Non a caso fra i produttori di “Tallulah” figura anche quel Chris
Columbus a cui dobbiamo una serie di film cosiddetti per famiglia, molti
dei quali dominati dalla presenza di marmocchi o bambini molto piccoli,
gioia e disperazione dei rispettivi genitori.
Stavolta ci allontaniamo
ma di poco: Tallulah, giovane dropout che vive da nomade in un furgone,
capitata per caso in una stanza d’albergo per rubacchiare come suo
solito, viene inopinatamente “catturata” da una infante
di un anno che le appare trascurata sino all’inverosimile da una madre
più incosciente che snaturata. E se la porta via. Troverà rifugio dalla
madre del suo ultimo compagno a cui fa credere che la bimba sia figlia
di suo figlio e, nel corso di una convivenza precaria e stravagante,
porterà un sorriso di strana spregiudicatezza nella vita di una donna
precocemente arresasi alla gioia di vivere.
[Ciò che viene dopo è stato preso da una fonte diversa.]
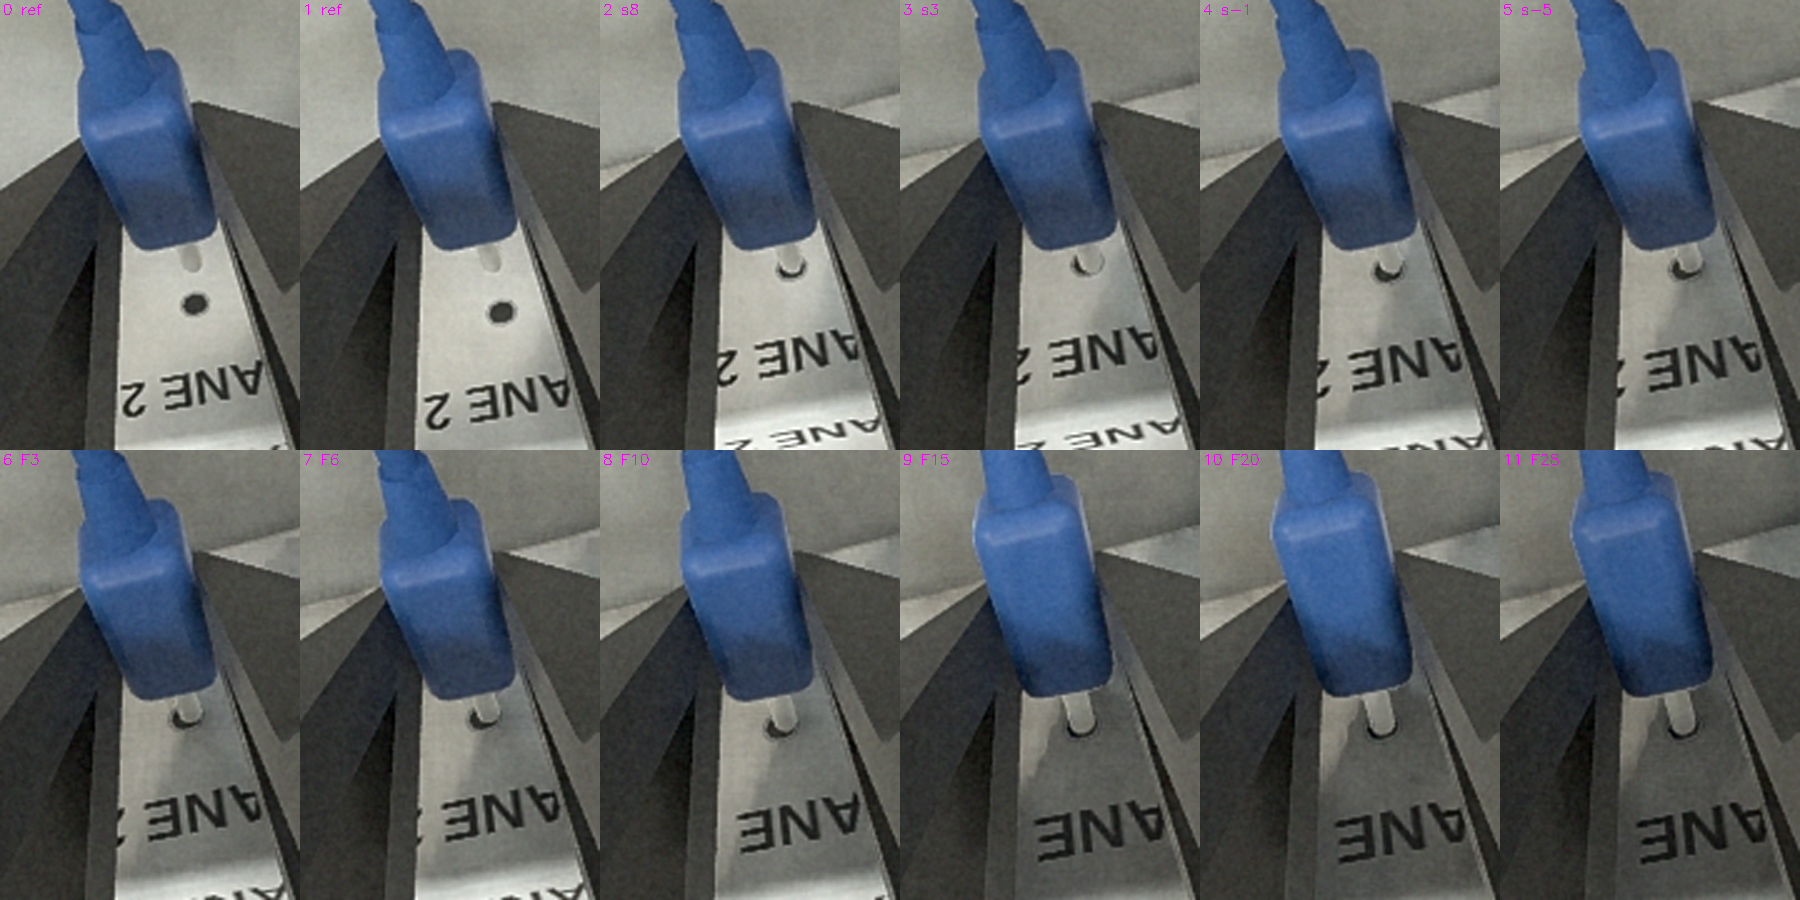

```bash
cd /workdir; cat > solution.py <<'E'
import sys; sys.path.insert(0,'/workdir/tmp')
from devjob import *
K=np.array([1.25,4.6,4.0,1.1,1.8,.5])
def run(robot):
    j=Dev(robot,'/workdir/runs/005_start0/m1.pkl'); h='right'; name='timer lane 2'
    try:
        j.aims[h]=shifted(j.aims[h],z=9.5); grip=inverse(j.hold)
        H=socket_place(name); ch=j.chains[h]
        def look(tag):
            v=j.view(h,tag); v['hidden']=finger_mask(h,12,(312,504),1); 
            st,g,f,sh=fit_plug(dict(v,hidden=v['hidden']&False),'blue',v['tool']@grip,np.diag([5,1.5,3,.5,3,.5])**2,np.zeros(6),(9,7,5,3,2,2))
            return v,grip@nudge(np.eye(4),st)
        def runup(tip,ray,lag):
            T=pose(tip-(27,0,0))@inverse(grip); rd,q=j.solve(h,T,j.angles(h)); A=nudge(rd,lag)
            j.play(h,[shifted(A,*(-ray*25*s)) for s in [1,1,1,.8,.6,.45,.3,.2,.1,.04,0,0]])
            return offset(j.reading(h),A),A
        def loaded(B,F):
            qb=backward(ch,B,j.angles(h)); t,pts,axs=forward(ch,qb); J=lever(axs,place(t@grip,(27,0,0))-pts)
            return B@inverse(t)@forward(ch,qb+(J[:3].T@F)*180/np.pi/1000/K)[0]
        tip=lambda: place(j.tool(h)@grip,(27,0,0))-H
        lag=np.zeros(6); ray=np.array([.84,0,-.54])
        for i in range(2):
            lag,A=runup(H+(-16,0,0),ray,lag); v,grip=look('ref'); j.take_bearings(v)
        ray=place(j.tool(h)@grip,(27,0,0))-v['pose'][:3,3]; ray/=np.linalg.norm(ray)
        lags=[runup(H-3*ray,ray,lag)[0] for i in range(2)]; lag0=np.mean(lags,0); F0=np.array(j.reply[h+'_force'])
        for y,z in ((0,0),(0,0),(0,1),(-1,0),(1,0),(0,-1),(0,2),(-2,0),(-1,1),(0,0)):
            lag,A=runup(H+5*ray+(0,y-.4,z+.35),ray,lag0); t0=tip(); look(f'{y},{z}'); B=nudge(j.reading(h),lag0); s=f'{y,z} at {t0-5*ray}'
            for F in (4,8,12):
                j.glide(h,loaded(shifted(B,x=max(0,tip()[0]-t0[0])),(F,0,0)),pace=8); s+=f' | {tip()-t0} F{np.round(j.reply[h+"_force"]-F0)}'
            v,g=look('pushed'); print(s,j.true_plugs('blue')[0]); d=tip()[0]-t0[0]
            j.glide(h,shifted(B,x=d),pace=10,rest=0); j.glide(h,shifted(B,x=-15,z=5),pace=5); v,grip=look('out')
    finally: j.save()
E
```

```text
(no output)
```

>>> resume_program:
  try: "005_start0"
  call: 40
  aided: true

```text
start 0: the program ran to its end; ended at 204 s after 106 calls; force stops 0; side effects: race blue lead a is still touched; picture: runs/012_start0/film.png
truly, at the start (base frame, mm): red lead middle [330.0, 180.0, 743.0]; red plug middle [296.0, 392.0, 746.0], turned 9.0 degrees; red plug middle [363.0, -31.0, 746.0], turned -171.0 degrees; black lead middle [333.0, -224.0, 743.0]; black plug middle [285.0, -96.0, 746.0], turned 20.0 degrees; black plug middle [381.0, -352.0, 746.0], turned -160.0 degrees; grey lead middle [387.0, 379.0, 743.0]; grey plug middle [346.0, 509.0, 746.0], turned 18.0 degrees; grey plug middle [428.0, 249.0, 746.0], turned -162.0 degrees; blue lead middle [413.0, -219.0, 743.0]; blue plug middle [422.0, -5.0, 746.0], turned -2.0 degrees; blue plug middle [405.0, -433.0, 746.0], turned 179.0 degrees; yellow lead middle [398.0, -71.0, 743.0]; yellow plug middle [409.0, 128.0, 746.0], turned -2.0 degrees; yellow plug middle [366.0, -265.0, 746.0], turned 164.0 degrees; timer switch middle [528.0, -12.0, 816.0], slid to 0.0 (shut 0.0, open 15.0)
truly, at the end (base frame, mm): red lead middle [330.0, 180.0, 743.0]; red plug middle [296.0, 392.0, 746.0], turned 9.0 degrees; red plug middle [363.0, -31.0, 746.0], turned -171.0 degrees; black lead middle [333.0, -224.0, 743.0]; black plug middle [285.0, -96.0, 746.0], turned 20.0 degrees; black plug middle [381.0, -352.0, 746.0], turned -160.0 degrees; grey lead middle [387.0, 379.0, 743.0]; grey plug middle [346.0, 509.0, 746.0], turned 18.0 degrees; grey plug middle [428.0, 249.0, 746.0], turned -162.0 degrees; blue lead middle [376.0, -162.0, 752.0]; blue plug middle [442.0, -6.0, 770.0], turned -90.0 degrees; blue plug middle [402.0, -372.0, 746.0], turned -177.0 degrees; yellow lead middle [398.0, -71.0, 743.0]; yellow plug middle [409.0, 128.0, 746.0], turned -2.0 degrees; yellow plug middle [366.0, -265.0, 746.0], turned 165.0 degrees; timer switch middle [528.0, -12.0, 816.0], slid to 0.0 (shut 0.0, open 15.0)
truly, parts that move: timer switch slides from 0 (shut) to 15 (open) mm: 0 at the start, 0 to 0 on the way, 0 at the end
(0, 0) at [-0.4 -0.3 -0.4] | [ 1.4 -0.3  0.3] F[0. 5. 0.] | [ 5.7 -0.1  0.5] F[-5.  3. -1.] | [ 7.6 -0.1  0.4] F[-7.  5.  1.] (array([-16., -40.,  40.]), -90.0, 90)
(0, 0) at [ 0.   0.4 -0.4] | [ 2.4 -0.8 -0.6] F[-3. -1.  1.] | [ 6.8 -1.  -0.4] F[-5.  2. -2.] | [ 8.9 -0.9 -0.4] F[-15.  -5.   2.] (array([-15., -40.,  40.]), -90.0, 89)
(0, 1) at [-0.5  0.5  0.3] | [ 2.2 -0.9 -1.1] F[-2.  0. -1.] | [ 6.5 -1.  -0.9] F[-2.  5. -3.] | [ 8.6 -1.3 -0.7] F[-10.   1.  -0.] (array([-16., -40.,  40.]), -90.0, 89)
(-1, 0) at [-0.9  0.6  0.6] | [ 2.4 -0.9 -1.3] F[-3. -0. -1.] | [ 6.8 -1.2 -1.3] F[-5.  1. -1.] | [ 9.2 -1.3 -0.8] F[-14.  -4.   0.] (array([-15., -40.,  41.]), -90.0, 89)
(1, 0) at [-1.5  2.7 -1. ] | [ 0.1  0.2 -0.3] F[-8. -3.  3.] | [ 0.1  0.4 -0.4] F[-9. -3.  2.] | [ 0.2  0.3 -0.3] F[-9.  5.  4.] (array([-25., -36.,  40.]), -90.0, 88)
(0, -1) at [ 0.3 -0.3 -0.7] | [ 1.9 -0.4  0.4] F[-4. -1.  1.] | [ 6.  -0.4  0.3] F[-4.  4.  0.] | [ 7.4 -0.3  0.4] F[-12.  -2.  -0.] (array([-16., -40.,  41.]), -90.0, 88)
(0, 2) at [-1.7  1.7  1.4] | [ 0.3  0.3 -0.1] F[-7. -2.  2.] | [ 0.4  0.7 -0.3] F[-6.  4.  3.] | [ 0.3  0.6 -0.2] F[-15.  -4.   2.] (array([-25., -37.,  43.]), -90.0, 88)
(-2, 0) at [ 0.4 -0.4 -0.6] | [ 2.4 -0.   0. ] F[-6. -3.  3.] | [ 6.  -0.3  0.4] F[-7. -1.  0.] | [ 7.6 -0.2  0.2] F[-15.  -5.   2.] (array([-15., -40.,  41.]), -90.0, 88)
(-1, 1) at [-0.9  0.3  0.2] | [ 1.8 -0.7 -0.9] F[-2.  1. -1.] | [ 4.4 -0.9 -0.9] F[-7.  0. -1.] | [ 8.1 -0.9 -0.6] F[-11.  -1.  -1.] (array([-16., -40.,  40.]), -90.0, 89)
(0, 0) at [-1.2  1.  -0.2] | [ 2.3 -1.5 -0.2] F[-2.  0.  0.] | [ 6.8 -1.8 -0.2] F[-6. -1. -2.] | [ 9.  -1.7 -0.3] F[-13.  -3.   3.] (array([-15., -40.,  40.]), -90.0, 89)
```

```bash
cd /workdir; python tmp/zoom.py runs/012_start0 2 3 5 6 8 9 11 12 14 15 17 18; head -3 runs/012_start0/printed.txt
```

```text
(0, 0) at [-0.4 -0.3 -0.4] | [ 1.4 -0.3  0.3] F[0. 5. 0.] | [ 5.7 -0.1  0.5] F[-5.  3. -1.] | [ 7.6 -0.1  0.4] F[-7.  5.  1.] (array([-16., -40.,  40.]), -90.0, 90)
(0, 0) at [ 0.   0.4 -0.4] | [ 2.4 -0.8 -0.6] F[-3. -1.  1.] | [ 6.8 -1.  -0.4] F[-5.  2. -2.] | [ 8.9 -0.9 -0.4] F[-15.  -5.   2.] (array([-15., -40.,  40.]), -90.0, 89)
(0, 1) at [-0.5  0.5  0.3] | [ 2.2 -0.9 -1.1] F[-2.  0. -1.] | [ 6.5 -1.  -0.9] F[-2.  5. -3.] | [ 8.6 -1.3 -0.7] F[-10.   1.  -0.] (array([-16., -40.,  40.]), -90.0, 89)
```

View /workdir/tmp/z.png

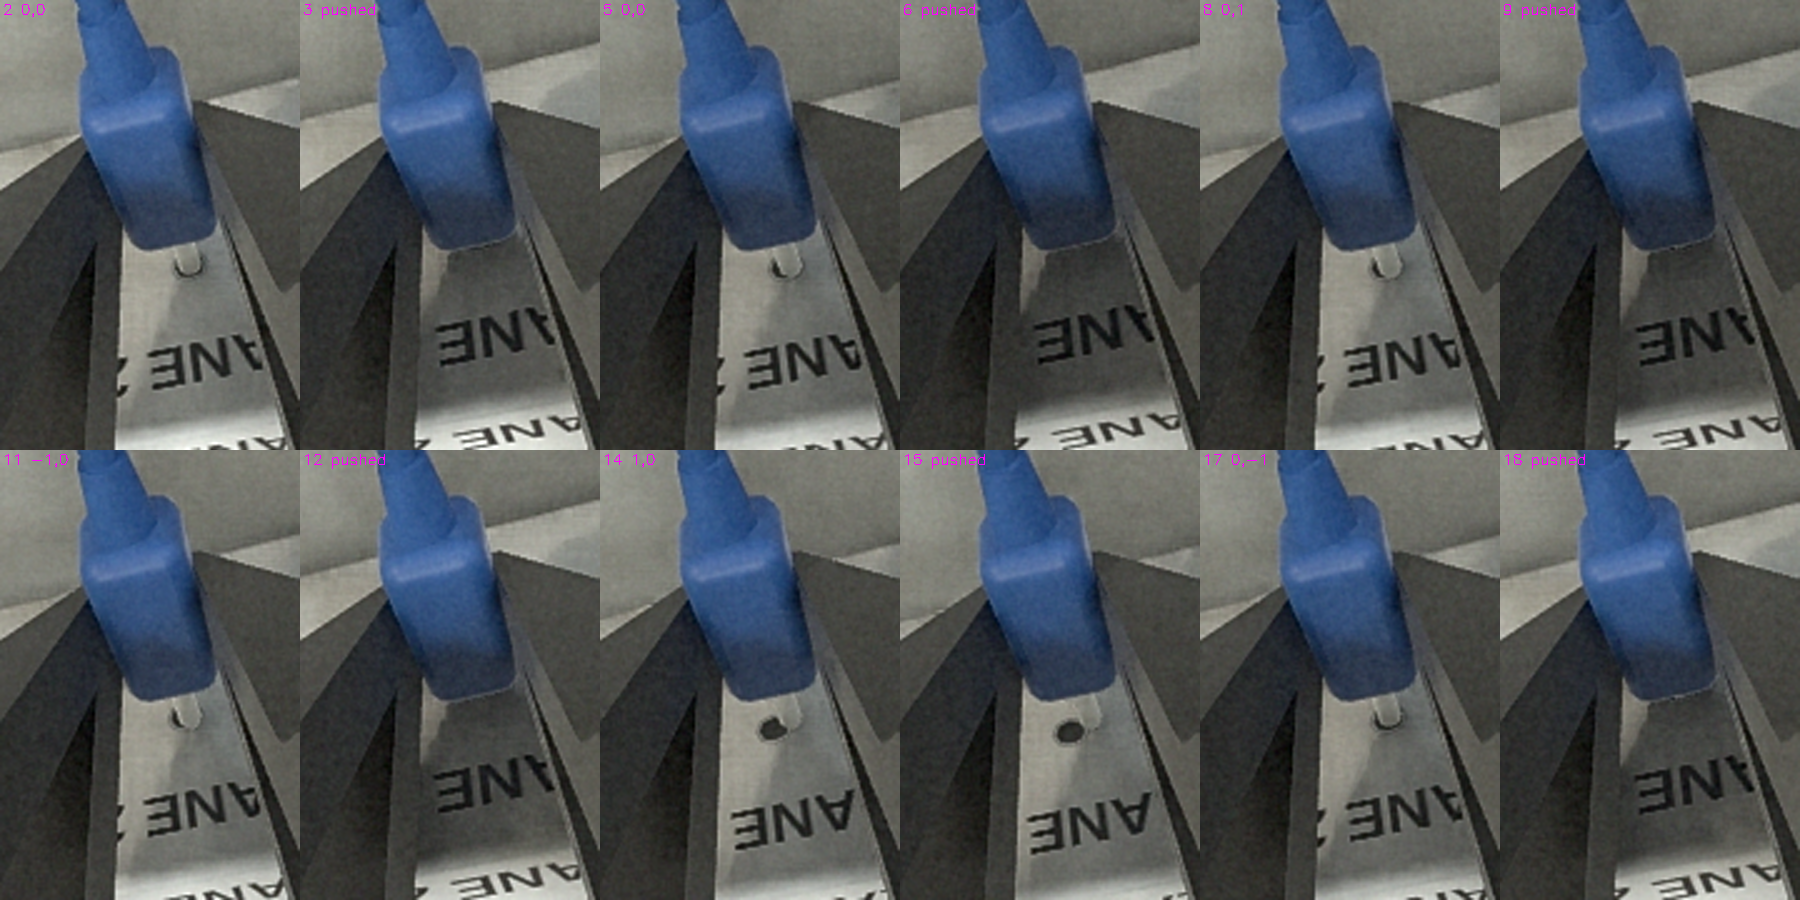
E il film diventa
soprattutto una variazione sulla maternità, esaminata in tre accezioni
diverse.
Avventura tragicomica a relativo lieto fine, scritta e diretta
da Sian Heder, con profusione di quelli che una volta si chiamavano
buoni sentimenti, insomma un divertimento soft con un pizzico di poesia.
Tutto in questo filmetto fatto a mestiere, con una protagonista
simpatica, anzi con tre: Tallulah, interpretata da Ellen Page, giovane
ma già navigata attrice canadese, la madre svaporata Tammy Blanchard) e
la madre spigolosa e burbera (Allison Janney), tre madri che in qualche
modo finiscono per aggrapparsi l’una all’altra.
Con l’aria che tira di
questi divertimenti rosa con un pizzico di umorismo, ma che fanno anche
un po’ riflettere, forse ne abbiamo bisogno.